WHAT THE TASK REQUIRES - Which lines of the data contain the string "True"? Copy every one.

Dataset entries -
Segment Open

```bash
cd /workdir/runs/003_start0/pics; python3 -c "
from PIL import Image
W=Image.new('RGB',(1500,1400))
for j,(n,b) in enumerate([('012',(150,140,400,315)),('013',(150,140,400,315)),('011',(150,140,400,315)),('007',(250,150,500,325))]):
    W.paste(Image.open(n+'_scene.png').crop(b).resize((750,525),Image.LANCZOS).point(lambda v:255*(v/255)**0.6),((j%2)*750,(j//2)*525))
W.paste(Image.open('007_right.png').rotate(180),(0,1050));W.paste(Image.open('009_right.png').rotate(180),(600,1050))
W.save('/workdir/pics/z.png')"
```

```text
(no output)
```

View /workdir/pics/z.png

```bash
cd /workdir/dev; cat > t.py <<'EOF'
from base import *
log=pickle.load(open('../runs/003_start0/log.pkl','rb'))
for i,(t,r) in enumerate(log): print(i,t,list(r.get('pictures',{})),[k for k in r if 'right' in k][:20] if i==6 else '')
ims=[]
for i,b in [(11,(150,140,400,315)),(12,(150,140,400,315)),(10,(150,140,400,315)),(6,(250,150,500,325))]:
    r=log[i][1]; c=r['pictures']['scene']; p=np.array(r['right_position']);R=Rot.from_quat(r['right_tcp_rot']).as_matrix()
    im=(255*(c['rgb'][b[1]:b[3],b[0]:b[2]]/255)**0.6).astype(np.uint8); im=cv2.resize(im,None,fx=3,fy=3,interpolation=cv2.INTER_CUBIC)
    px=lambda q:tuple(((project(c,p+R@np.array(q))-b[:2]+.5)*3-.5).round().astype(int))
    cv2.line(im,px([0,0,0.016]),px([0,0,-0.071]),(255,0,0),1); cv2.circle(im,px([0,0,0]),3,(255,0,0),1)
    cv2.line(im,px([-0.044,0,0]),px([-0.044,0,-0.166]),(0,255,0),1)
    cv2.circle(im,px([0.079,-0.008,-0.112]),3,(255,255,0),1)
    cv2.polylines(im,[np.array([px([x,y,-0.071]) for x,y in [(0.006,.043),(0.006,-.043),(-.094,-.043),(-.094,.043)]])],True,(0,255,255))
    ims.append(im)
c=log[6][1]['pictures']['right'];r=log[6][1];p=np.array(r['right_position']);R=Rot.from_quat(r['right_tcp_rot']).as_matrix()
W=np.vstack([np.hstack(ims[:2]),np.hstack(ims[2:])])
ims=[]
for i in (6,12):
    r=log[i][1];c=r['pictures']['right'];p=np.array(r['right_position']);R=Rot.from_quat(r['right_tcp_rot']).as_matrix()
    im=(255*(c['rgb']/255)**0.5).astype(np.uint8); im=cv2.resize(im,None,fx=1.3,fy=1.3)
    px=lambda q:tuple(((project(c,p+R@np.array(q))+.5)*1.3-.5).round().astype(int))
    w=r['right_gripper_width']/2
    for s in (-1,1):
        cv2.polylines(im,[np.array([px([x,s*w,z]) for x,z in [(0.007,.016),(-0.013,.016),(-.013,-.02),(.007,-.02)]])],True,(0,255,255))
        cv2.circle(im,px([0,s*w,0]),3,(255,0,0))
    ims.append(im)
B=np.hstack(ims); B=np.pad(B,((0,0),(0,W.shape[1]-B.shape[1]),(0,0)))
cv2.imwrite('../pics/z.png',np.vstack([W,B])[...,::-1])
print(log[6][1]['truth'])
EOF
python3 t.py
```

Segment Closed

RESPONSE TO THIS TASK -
    cv2.polylines(im,[np.array([px([x,y,-0.071]) for x,y in [(0.006,.043),(0.006,-.043),(-.094,-.043),(-.094,.043)]])],True,(0,255,255))
        cv2.polylines(im,[np.array([px([x,s*w,z]) for x,z in [(0.007,.016),(-0.013,.016),(-.013,-.02),(.007,-.02)]])],True,(0,255,255))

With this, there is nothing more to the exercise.